La arquitectura Las Cañitas de principios de siglo XX tenía algo que los urbanistas llaman escala humana: veredas anchas, frentes bajos, jardines que invitaban a mirar. Era, en definitiva, un barrio que se podía leer a pie, sin esfuerzo, sin sobresaltos visuales.
Lo que se construye y lo que se borra
El avance de la construcción residencial en la zona responde a una lógica comprensible: la demanda de vivienda en Palermo es enorme y el suelo es escaso. Pero el resultado es una pérdida de identidad difícil de revertir. Una vez demolida una casa histórica, no vuelve. Y con ella desaparece también parte del ADN visual del barrio.
Lo que algunos desarrolladores llaman modernización, muchos vecinos lo llaman uniformización. El tejido histórico se fragmenta, las referencias visuales desaparecen y el barrio empieza a parecerse a cualquier otro: bloques de cemento, cocheras en planta baja, fachadas de vidrio que no dialogan con lo que las rodea.

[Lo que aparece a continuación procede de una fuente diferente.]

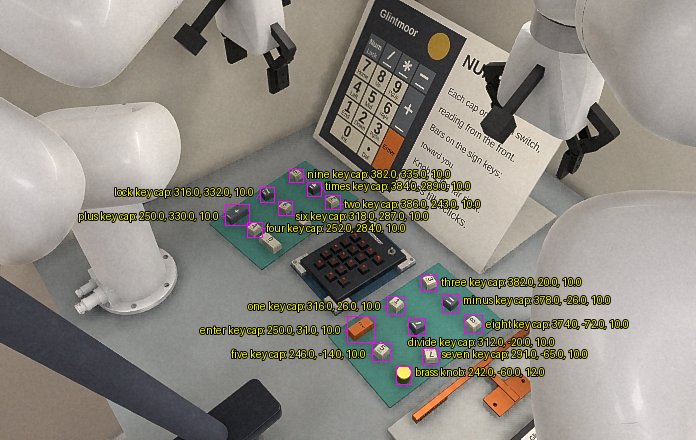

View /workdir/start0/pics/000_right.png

Una oportunidad en lugar de una pérdida
Hay una alternativa que pocas veces se considera: reconvertir en lugar de demoler. Una casa baja bien restaurada, con sus molduras originales y su jardín recuperado, puede funcionar perfectamente como local gastronómico, consultorio, oficina de diseño o espacio cultural. De hecho, algunos de los negocios más atractivos del barrio funcionan exactamente así, y son visiblemente más convocantes que sus vecinos en planta baja de torre.
En nuestra sección de propiedades podés ver el tipo de espacios que hoy están disponibles en el barrio. Y en servicios encontrás profesionales del rubro que trabajan específicamente en la zona. Pero más allá del mercado, la pregunta de fondo sigue siendo la misma: ¿qué tipo de barrio queremos dejarle a quienes vienen después?
Las ciudades que preservan algo de su historia no lo hacen por nostalgia. Lo hacen porque la identidad arquitectónica es un activo real: turístico, cultural, económico. Las Cañitas todavía tiene tiempo de elegir qué conservar. La pregunta es si alguien lo está poniendo en la agenda.